TV Club

Week 3: When Mad Men Goes West

Week 3: When Mad Men Goes West

Jared Harris as Lane Pryce in Mad Men

Poor Laura Linney! She comes down with terminal cancer, and now she has to suffer Turner’s comparison to the middling work of Melinda Page Hamilton, who can barely sell a broken leg, never mind the complicated emotional makeup that would lead a woman to offer unconditional, platonic love to a man who opportunistically stole her husband’s identity and now stops by once a year for some psychological R&R when the strain of being a rich, successful ad man gets to be too much for him (and when he can get a decent connecting flight to Acapulco). Jeepers!

We’ll have to agree to disagree about the Anna plot, Julia, but I thought your explanation for the role it plays in the larger Don Draper narrative was spot on. It’s significant that the one person with whom he can be completely honest is now gone, and I suspect that absence will guide Don’s actions (especially with women) in episodes to come. I just wish Mad Men had gotten to the same point with a brisk phone call from Anna’s prim sister, as opposed to a 30-minute trip to California. Several of our commenters have made strong cases for that trip, but for me, the series loses its sense of pacing when it heads out West, downshifting from snappy to sluggish. (Speaking of pacing, what was with that time-lapse footage of Don on the couch? I felt like I was watching a National Geographic special on ad men in the wild.) The series sacrifices some of its vaunted style when it goes to California, as well. I get that the Pacific pastels are meant to contrast with the darker hues of Mad Men’s Manhattan. But compared with the richly observed New York sets, the California ones look to me like they’re on loan from Picket Fences. Yes, yes, I’m sure they’re all just as period correct as everything else on the show. They’re just boring to look at. Did you get a load of that slum of legs at Anna’s house? Get me back to the land of Saarinen!

A couple of commenters have made the good point that Mad Men’s visits to the West Coast offer Don a peek into the cultural future: the sit-ins, the grass (though Don’s sampled that before, in the Village), the mild contempt for the advertising arts. “By dipping his toes in it out there,” notes reader Timothy Gregorek, “he’ll be ready for it when it comes home to roost—both in his personal life, but more importantly, in his creative life.”
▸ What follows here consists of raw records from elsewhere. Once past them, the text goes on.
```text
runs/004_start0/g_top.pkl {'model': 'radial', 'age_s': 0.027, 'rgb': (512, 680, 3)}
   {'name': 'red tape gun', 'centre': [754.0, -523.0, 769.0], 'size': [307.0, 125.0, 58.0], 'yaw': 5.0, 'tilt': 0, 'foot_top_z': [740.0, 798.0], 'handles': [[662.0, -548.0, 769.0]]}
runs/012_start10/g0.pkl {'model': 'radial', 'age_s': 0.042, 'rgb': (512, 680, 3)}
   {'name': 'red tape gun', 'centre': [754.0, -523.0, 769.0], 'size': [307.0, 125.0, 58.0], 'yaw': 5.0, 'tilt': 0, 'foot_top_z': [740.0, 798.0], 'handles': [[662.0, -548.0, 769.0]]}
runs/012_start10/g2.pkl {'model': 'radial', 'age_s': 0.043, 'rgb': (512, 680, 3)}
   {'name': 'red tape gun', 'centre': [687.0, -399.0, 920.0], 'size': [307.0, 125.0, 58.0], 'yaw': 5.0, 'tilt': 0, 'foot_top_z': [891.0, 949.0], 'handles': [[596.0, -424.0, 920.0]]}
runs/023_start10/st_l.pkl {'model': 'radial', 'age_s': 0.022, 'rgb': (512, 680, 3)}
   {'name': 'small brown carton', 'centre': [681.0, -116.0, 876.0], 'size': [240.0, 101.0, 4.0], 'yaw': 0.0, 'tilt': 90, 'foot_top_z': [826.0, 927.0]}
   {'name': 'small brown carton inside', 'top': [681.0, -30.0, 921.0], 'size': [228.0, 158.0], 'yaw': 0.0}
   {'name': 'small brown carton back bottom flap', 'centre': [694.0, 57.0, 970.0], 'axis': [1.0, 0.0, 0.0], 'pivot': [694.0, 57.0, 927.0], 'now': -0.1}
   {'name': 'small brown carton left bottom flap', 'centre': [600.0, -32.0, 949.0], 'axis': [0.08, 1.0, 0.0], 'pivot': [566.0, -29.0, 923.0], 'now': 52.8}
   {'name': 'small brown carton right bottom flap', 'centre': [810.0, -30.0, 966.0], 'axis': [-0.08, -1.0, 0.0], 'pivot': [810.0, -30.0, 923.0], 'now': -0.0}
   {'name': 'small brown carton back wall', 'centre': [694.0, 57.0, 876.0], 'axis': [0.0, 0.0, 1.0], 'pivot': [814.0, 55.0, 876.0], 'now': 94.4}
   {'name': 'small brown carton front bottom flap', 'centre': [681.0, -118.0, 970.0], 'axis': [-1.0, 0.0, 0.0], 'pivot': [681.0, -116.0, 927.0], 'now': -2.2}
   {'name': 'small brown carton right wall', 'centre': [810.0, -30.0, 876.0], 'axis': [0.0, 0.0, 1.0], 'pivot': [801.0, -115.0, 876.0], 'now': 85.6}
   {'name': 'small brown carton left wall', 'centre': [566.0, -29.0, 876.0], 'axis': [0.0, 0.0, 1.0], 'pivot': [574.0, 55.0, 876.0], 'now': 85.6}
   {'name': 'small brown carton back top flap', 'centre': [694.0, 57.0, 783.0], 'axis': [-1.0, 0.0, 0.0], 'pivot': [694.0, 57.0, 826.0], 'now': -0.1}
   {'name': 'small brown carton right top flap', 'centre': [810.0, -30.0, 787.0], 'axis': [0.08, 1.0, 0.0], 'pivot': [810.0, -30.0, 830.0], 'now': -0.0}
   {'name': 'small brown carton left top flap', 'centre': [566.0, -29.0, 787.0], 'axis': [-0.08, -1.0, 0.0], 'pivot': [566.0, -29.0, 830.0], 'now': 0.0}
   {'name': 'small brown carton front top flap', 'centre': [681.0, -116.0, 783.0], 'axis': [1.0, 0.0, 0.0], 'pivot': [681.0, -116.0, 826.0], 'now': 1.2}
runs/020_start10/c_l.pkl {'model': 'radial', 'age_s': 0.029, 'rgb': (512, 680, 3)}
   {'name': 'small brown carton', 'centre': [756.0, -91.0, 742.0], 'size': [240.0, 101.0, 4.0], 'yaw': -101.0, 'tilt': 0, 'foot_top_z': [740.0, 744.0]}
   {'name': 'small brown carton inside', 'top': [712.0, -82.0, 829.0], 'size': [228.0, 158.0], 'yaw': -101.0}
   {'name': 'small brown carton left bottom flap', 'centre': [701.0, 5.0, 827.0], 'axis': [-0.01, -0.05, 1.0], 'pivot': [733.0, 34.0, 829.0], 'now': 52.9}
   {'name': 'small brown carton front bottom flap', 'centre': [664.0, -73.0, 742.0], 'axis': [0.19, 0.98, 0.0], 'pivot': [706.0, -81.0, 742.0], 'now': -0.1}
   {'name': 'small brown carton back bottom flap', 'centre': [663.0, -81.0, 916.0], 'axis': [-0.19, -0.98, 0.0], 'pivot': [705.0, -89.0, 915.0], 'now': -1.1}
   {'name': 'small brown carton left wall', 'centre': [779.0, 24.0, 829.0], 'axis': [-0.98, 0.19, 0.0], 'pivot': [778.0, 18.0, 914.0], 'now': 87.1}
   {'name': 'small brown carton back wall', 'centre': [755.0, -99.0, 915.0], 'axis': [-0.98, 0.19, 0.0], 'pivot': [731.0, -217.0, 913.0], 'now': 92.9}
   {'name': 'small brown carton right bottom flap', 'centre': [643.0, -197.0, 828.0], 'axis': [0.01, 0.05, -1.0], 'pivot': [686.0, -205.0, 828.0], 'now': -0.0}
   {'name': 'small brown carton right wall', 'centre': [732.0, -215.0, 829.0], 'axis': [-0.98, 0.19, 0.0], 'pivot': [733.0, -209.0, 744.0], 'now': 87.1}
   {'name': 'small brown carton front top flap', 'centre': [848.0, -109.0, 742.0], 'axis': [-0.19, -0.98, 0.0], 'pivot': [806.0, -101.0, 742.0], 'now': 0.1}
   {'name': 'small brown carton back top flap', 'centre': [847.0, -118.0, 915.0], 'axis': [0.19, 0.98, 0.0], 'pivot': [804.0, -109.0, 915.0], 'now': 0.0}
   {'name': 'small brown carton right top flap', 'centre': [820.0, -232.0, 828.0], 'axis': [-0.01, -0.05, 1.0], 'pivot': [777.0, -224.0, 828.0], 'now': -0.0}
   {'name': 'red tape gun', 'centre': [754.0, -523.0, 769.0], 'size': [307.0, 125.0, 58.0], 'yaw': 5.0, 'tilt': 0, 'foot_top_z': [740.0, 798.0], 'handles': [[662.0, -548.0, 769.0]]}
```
A final note on Don and Lane’s movie night: Several commenters have noted that I apparently can’t tell a giant lizard from a giant turtle—they say all those hand jobs were being doled out at a screening of Gamera, not Godzilla. Though as reader Dallas Wood notes, Gamera doesn’t seem to have come out till late ‘65. A rare anachronism from Matthew Weiner? Egregious!

Bold prediction on the Jo-Jo/Dr. Rape front: She gets pregnant, and he ships out to Vietnam, where he’s promptly deployed to the shit and catches a bullet, leaving Joan a single mom. You heard it here first.

How long has that bird’s nest been up there?